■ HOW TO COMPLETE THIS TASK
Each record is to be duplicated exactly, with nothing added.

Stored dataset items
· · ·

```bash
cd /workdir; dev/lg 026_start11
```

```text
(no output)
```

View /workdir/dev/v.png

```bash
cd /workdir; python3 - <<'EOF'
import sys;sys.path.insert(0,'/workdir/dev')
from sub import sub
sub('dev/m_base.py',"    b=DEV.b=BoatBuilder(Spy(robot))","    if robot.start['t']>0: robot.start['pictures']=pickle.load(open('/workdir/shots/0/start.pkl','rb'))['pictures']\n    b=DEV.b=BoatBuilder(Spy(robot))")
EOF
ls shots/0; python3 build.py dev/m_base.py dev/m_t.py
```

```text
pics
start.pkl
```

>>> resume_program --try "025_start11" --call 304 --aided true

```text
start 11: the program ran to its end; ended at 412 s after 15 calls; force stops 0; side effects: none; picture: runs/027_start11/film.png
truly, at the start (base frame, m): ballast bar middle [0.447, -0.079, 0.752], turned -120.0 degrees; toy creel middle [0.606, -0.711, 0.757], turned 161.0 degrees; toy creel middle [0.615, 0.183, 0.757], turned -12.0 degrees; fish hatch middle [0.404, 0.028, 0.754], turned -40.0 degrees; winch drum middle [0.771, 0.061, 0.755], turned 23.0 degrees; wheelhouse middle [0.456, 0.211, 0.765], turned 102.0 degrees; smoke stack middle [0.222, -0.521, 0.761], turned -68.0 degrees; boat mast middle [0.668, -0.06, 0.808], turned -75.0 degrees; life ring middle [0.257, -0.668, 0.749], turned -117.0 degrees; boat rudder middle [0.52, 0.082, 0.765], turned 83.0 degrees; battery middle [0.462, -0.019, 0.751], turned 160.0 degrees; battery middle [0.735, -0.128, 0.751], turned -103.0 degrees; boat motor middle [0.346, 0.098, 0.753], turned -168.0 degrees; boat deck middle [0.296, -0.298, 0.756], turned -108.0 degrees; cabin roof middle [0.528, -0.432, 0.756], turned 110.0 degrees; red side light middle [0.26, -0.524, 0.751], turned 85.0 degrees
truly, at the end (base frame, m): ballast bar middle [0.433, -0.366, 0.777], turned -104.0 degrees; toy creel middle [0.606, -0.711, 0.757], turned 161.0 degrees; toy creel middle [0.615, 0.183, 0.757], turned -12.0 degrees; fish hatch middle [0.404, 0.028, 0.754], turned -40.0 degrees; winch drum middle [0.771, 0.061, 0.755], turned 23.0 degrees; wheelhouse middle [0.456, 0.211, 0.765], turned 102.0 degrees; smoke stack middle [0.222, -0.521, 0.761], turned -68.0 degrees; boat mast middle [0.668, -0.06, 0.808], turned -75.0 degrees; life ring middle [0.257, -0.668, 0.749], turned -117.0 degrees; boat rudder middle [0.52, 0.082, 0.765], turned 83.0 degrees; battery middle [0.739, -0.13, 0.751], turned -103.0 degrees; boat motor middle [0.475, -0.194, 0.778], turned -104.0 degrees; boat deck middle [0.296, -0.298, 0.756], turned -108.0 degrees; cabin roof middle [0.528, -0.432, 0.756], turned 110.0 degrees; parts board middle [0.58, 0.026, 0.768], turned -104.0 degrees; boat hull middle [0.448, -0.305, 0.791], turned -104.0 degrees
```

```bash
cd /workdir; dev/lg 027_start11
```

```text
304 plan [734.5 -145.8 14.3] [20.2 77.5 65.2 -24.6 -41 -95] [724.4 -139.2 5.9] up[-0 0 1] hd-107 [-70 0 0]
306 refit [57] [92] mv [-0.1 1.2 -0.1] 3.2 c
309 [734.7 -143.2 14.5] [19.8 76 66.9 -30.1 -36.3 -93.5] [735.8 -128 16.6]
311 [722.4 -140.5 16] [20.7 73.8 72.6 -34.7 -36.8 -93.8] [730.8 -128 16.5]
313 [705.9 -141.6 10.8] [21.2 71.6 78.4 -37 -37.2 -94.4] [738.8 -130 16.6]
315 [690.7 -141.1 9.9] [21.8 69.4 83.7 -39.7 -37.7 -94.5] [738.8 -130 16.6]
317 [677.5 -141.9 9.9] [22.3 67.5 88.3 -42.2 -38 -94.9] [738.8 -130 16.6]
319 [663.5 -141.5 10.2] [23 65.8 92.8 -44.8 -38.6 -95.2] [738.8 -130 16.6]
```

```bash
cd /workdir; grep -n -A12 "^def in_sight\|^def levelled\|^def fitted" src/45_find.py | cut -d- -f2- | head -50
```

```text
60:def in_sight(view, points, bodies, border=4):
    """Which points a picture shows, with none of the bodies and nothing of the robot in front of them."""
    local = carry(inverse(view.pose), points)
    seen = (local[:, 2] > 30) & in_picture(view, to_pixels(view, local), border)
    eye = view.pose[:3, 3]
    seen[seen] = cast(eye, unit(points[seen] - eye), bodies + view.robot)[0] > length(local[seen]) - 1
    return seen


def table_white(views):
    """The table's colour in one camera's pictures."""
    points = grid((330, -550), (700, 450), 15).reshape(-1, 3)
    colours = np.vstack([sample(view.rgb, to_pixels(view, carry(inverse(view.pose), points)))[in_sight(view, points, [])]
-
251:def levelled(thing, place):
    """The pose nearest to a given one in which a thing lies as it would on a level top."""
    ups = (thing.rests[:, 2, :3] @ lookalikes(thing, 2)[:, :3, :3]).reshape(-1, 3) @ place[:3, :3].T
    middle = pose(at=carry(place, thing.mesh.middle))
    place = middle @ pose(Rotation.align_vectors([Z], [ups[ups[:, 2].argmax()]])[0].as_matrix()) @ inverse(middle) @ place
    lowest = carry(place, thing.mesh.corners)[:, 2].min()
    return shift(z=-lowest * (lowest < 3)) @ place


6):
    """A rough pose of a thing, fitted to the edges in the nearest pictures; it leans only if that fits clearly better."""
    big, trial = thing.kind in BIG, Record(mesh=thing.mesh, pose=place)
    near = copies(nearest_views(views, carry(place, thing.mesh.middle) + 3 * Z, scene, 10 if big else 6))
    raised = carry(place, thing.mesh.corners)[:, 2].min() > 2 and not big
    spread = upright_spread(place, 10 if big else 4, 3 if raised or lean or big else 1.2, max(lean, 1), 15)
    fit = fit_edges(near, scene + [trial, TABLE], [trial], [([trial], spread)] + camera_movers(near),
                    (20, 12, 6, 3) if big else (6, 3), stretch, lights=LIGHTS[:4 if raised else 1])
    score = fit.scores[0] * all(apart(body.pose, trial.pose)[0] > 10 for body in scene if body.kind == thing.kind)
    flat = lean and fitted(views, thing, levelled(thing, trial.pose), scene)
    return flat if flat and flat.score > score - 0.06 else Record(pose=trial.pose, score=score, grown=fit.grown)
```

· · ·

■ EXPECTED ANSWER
```bash
cd /workdir; dev/lg 026_start11
```

```text
(no output)
```

View /workdir/dev/v.png

```bash
cd /workdir; python3 - <<'EOF'
import sys;sys.path.insert(0,'/workdir/dev')
from sub import sub
sub('dev/m_base.py',"    b=DEV.b=BoatBuilder(Spy(robot))","    if robot.start['t']>0: robot.start['pictures']=pickle.load(open('/workdir/shots/0/start.pkl','rb'))['pictures']\n    b=DEV.b=BoatBuilder(Spy(robot))")
EOF
ls shots/0; python3 build.py dev/m_base.py dev/m_t.py
```

```text
pics
start.pkl
```

>>> resume_program --try "025_start11" --call 304 --aided true

```text
start 11: the program ran to its end; ended at 412 s after 15 calls; force stops 0; side effects: none; picture: runs/027_start11/film.png
truly, at the start (base frame, m): ballast bar middle [0.447, -0.079, 0.752], turned -120.0 degrees; toy creel middle [0.606, -0.711, 0.757], turned 161.0 degrees; toy creel middle [0.615, 0.183, 0.757], turned -12.0 degrees; fish hatch middle [0.404, 0.028, 0.754], turned -40.0 degrees; winch drum middle [0.771, 0.061, 0.755], turned 23.0 degrees; wheelhouse middle [0.456, 0.211, 0.765], turned 102.0 degrees; smoke stack middle [0.222, -0.521, 0.761], turned -68.0 degrees; boat mast middle [0.668, -0.06, 0.808], turned -75.0 degrees; life ring middle [0.257, -0.668, 0.749], turned -117.0 degrees; boat rudder middle [0.52, 0.082, 0.765], turned 83.0 degrees; battery middle [0.462, -0.019, 0.751], turned 160.0 degrees; battery middle [0.735, -0.128, 0.751], turned -103.0 degrees; boat motor middle [0.346, 0.098, 0.753], turned -168.0 degrees; boat deck middle [0.296, -0.298, 0.756], turned -108.0 degrees; cabin roof middle [0.528, -0.432, 0.756], turned 110.0 degrees; red side light middle [0.26, -0.524, 0.751], turned 85.0 degrees
truly, at the end (base frame, m): ballast bar middle [0.433, -0.366, 0.777], turned -104.0 degrees; toy creel middle [0.606, -0.711, 0.757], turned 161.0 degrees; toy creel middle [0.615, 0.183, 0.757], turned -12.0 degrees; fish hatch middle [0.404, 0.028, 0.754], turned -40.0 degrees; winch drum middle [0.771, 0.061, 0.755], turned 23.0 degrees; wheelhouse middle [0.456, 0.211, 0.765], turned 102.0 degrees; smoke stack middle [0.222, -0.521, 0.761], turned -68.0 degrees; boat mast middle [0.668, -0.06, 0.808], turned -75.0 degrees; life ring middle [0.257, -0.668, 0.749], turned -117.0 degrees; boat rudder middle [0.52, 0.082, 0.765], turned 83.0 degrees; battery middle [0.739, -0.13, 0.751], turned -103.0 degrees; boat motor middle [0.475, -0.194, 0.778], turned -104.0 degrees; boat deck middle [0.296, -0.298, 0.756], turned -108.0 degrees; cabin roof middle [0.528, -0.432, 0.756], turned 110.0 degrees; parts board middle [0.58, 0.026, 0.768], turned -104.0 degrees; boat hull middle [0.448, -0.305, 0.791], turned -104.0 degrees
```

```bash
cd /workdir; dev/lg 027_start11
```

```text
304 plan [734.5 -145.8 14.3] [20.2 77.5 65.2 -24.6 -41 -95] [724.4 -139.2 5.9] up[-0 0 1] hd-107 [-70 0 0]
306 refit [57] [92] mv [-0.1 1.2 -0.1] 3.2 c
309 [734.7 -143.2 14.5] [19.8 76 66.9 -30.1 -36.3 -93.5] [735.8 -128 16.6]
311 [722.4 -140.5 16] [20.7 73.8 72.6 -34.7 -36.8 -93.8] [730.8 -128 16.5]
313 [705.9 -141.6 10.8] [21.2 71.6 78.4 -37 -37.2 -94.4] [738.8 -130 16.6]
315 [690.7 -141.1 9.9] [21.8 69.4 83.7 -39.7 -37.7 -94.5] [738.8 -130 16.6]
317 [677.5 -141.9 9.9] [22.3 67.5 88.3 -42.2 -38 -94.9] [738.8 -130 16.6]
319 [663.5 -141.5 10.2] [23 65.8 92.8 -44.8 -38.6 -95.2] [738.8 -130 16.6]
```

```bash
cd /workdir; grep -n -A12 "^def in_sight\|^def levelled\|^def fitted" src/45_find.py | cut -d- -f2- | head -50
```

```text
60:def in_sight(view, points, bodies, border=4):
    """Which points a picture shows, with none of the bodies and nothing of the robot in front of them."""
    local = carry(inverse(view.pose), points)
    seen = (local[:, 2] > 30) & in_picture(view, to_pixels(view, local), border)
    eye = view.pose[:3, 3]
    seen[seen] = cast(eye, unit(points[seen] - eye), bodies + view.robot)[0] > length(local[seen]) - 1
    return seen


def table_white(views):
    """The table's colour in one camera's pictures."""
    points = grid((330, -550), (700, 450), 15).reshape(-1, 3)
    colours = np.vstack([sample(view.rgb, to_pixels(view, carry(inverse(view.pose), points)))[in_sight(view, points, [])]
-
251:def levelled(thing, place):
    """The pose nearest to a given one in which a thing lies as it would on a level top."""
    ups = (thing.rests[:, 2, :3] @ lookalikes(thing, 2)[:, :3, :3]).reshape(-1, 3) @ place[:3, :3].T
    middle = pose(at=carry(place, thing.mesh.middle))
    place = middle @ pose(Rotation.align_vectors([Z], [ups[ups[:, 2].argmax()]])[0].as_matrix()) @ inverse(middle) @ place
    lowest = carry(place, thing.mesh.corners)[:, 2].min()
    return shift(z=-lowest * (lowest < 3)) @ place


6):
    """A rough pose of a thing, fitted to the edges in the nearest pictures; it leans only if that fits clearly better."""
    big, trial = thing.kind in BIG, Record(mesh=thing.mesh, pose=place)
    near = copies(nearest_views(views, carry(place, thing.mesh.middle) + 3 * Z, scene, 10 if big else 6))
    raised = carry(place, thing.mesh.corners)[:, 2].min() > 2 and not big
    spread = upright_spread(place, 10 if big else 4, 3 if raised or lean or big else 1.2, max(lean, 1), 15)
    fit = fit_edges(near, scene + [trial, TABLE], [trial], [([trial], spread)] + camera_movers(near),
                    (20, 12, 6, 3) if big else (6, 3), stretch, lights=LIGHTS[:4 if raised else 1])
    score = fit.scores[0] * all(apart(body.pose, trial.pose)[0] > 10 for body in scene if body.kind == thing.kind)
    flat = lean and fitted(views, thing, levelled(thing, trial.pose), scene)
    return flat if flat and flat.score > score - 0.06 else Record(pose=trial.pose, score=score, grown=fit.grown)
```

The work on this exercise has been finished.